Slow. It. Down.
The last six weeks for me have been a whirlwind of busy. Mostly good things, some not so good. A wonderful vacation complete with a full week of jet lag upon return, several holiday dinners at my house where my dining room table had to be EMPTY, out of town visitors and a chance for me to play tourist and tour director in my own fabulous city. I am exhausted.
One thing I noticed during this busy time, was that I was not always able to….well, to notice. (At least I noticed that……). It was sometimes hard to be present in the moment, to observe what was going on around me, to notice my emotions, to be fully present with a conversation with others in a social setting. Sometimes I was busy with the mental to-do list in my head, thinking about the next thing. That is unfortunate, though it happens sometimes to all of us.
This morning I woke up with next-to-nothing on my to-do list. And as I stood at my kitchen sink and looked outside, there was a cardinal on a bush, staying quite still. So I watched him for a few minutes and then I took a picture, which I am sharing with you today. Seeing cardinals in my yard has always been a reminder to me to stop and watch, and appreciate the beauty and simplicity of nature.
The point of my back story is to say…..I certainly do not always practice what I preach. Even when I know the better answer, I keep going. It’s a long-time pattern of mine that I am trying to break. The truth is, I would be better off with half the activities and to experience them twice as deeply. That is a goal. And I achieve it sometimes, and other times I do not.
In my practice I see a lot of kids and their parents. Living on the north shore, parents are able to provide many great activities for their children, in order to help them find their interests and to develop skills and friendships. The nice thing about trying lots of activities is that children might figure out one or two that they enjoy and can do pretty well. Maybe something they will do in high school or college, or even into adulthood. Having an interest or hobby, setting a goal and making improvements is very important to children’s sense of self. Not all kids find school to be a tremendous source of self-esteem – school is hard for lots of kids for lots of reasons – so these outside activities and hobbies are important.
Kids move from one thing to the next in their busy weeks, and you have to wonder if they are able to be “in the moment” with what they are doing. Or whether they are subconsciously thinking….”I have a lot of homework after soccer tonight” or “when can I have a day after school that I don’t have to be anywhere?” On to the next thing on their to-do list. And parents, therefore, are running at that speed….times whatever number of kids they have. No wonder everyone feels a little stressed out.
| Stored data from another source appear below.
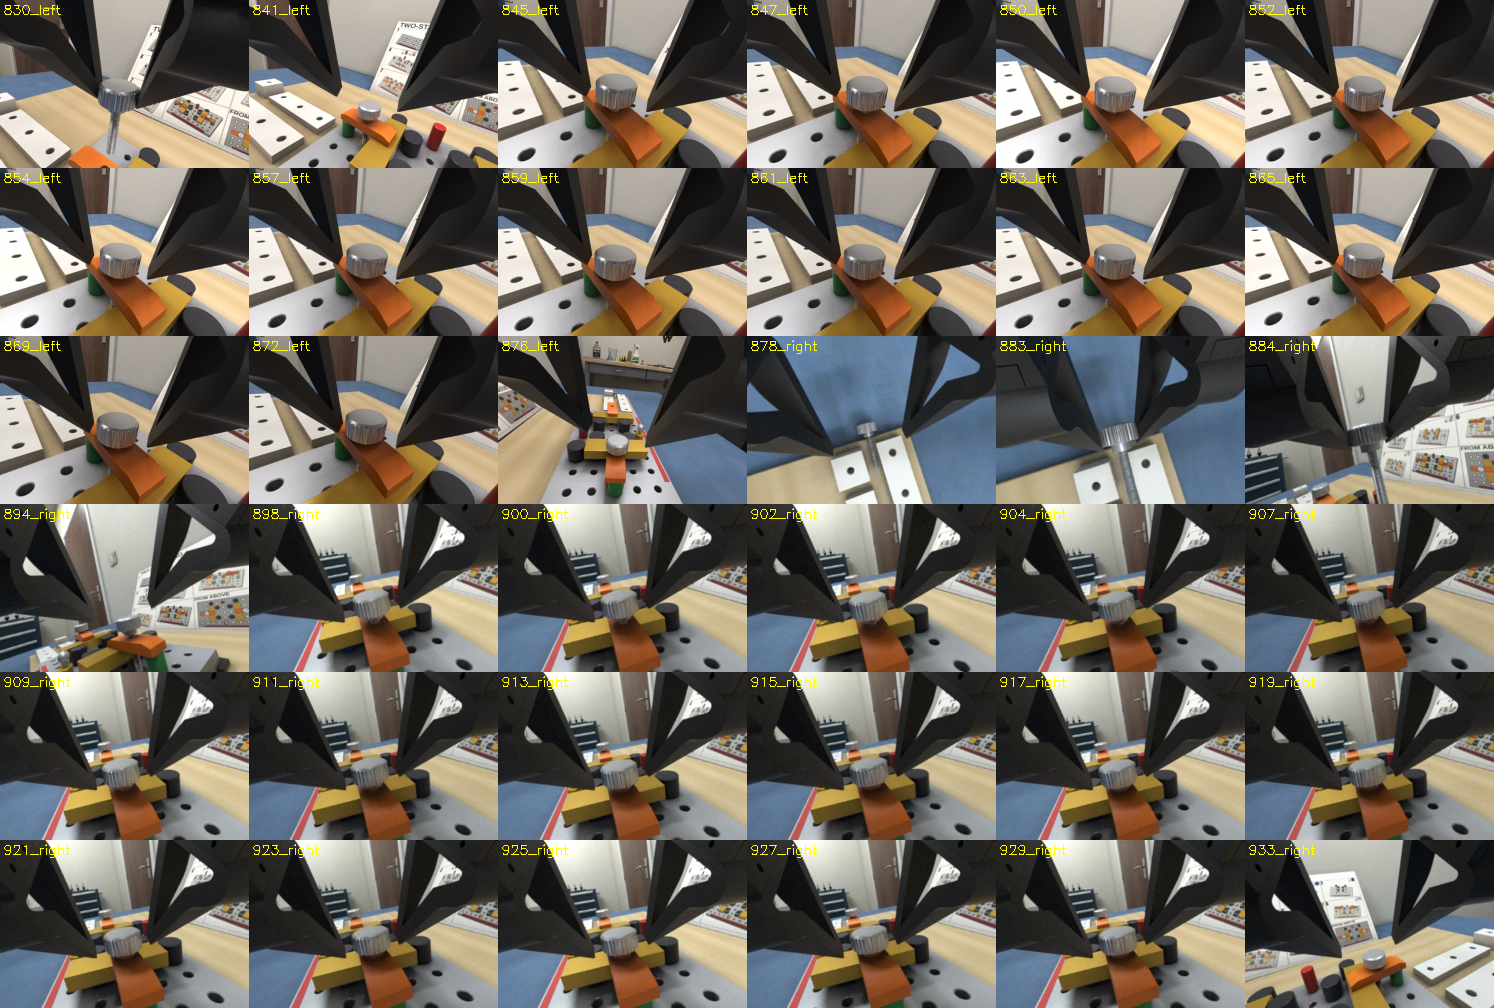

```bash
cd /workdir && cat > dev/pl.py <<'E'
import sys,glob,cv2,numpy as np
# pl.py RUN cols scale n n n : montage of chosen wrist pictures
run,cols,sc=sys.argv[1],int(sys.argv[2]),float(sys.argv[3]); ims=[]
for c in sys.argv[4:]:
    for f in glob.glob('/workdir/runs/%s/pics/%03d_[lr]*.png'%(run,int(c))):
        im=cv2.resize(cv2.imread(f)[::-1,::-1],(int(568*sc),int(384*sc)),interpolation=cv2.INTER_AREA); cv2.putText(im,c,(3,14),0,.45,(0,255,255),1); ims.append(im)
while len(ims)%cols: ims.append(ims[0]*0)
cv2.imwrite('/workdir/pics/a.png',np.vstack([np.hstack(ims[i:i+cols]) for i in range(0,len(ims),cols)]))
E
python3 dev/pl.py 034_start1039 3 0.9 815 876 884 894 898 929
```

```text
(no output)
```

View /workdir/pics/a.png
One thing I notice while talking to kids and to their parents is the feeling I get that there is little time for the very slow, calm, together moments like reading a book together, playing a game, laughing at the dinner table, doing a puzzle, or walking to the ice cream store and talking along the way. And in fact, there is NOTHING BETTER for kids’ development of their self-esteem and confidence than those very real, quiet, uninterrupted moments. That is when kids are more likely to talk and tell us their inner thoughts. And that is not just the 9 year-olds, but even our adult children who might sit with us over a cup a tea and talk about a relationship, job or how to juggle a new baby, spouse and going back to work. These moments are what makes for solid relationships, in the present and in the future. And when we help our kids learn how to have solid, authentic relationships, we teach them to do that with others too, either now or in the future.
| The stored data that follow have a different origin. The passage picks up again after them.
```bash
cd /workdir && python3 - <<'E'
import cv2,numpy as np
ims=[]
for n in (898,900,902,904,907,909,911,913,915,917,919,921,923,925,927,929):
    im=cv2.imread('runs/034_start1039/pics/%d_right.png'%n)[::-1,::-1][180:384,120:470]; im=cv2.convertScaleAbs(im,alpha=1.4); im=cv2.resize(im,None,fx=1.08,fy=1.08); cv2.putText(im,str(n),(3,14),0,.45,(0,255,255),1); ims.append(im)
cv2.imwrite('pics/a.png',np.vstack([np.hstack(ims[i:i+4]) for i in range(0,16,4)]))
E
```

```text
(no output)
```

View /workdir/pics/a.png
There really is no gift we can give our children that is bigger and better than our quiet, calm and interested presence.
I’m not saying to forgo the activities that children do to help them figure out their interests, passions and strengths. I’m just talking about balancing it with these quiet times.
So take your children to pick some apples. Then bake an apple pie together. Draw some pumpkins to put on the windows. Listen to a rainstorm. Ask a question at dinner that everyone gets to answer. Have your child read a story to you. Even if they can’t read, they know it by heart!
For me, I am not entertaining again until Thanksgiving. And if my dining room table piles up with stuff again, I am not going to sweat it. I will gather my family together in the kitchen for dinner, and ask them each how their day was. And listen. And enjoy the moment. And I hope they will enjoy it too.